Some requirements that make a product suitable for inkjet marking and coding are if it is moving, fragile, has an irregular surface, or requires a fast dry time. Jensen suggests looking in the refrigerator—eggs, milk, butter, juice, soda, beer, salad dressing, the salad bag, probiotics, yogurt, and the list goes on down to the wires and lightbulbs in the refrigerator itself—these are prime candidates for inkjet marking and coding devices.
Inkjet printers work with a number of ink types from water to solvent. Choosing the right one should be based on the substrate being marked or coded.
Ink sets work best when used for their particular purpose and hardware. “Contact and non-contact printing devices use specific inks designed for optimum performance within their respective printing technologies. The ideal ink for any application is highly dependent upon the type of substrate to be printed,” stresses Breunig.

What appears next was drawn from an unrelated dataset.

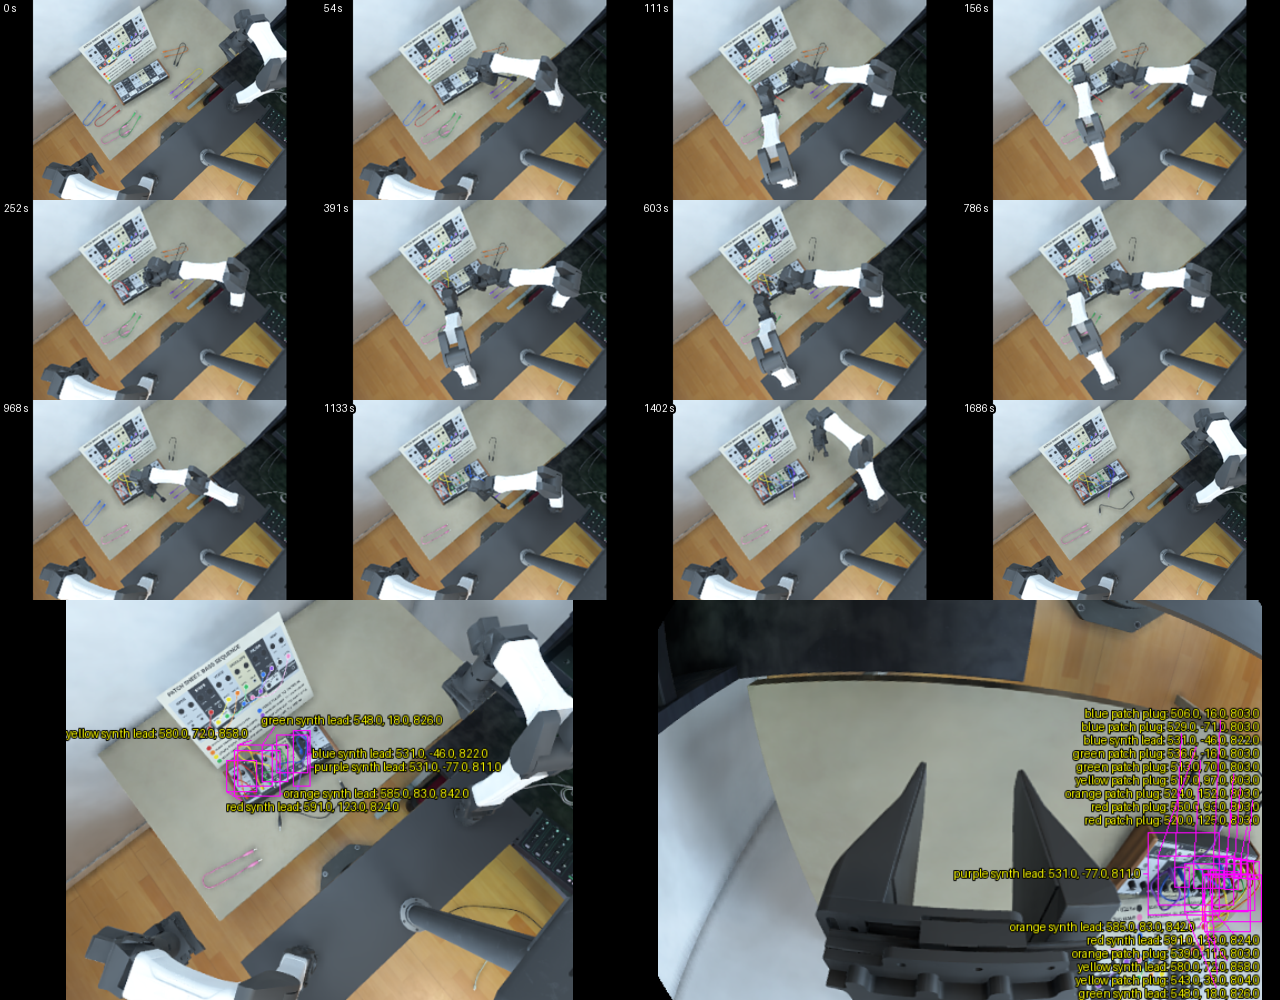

“CIJ uses specialized inks made to run well in the printer, minimize downtime, dry on contact, and have superior adhesion. For this reason it is always recommended to use the ink specifically designed for your printer and your application,” advises Krzykwa.
Jensen suggests looking at the substrates and processes as to what dictates the type of device and consequently ink required. For example, for inkjet alone, there are water-, oil-, or solvent-based inks or even electrically chargeable.
New advancements in inkjet ink technology come about in response to stricter regulations. “Inks are designed to adhere to almost any substrate even after harsh post-print processes, such as chemical wash downs or retort processing. This allows manufacturers to meet regulations around product safety and maintain supply chain transparency,” adds Parkin.
As with researching any product, there are specific hardware components and usage requirements a manufacturer should consider before investing.
On the hardware side, Breunig says generally speaking, inkjet printing requires less integration and product handling support hardware than a contact device does.
“Like adding any new component into a packaging line it can take some specialized engineering to maximize the efficiency of the product,” admits Krzykwa. However, CIJ printers are easy to setup compared to other forms of printing. “All that is required is an area where the material can pass by the printhead at a consistent speed and distance from the printhead.”
Jensen suggests interested buyers ask important questions prior to financially committing to a device. These include a focus on type and amount of maintenance. Will it be serviced by your own personnel or a specialist? Are the components field repairable? Do they have a lifespan that could stop production or are costly to replace? What is the cost of ownership over the lifetime of the device?
Mark and Code Anything
Inkjet is making significant inroads into the marking and coding community. Contactless by nature, it’s ideal for any product that needs to be marked or coded on a fast-speed production line. This includes irregular shapes, rough or slippery surfaces, and small or large in size.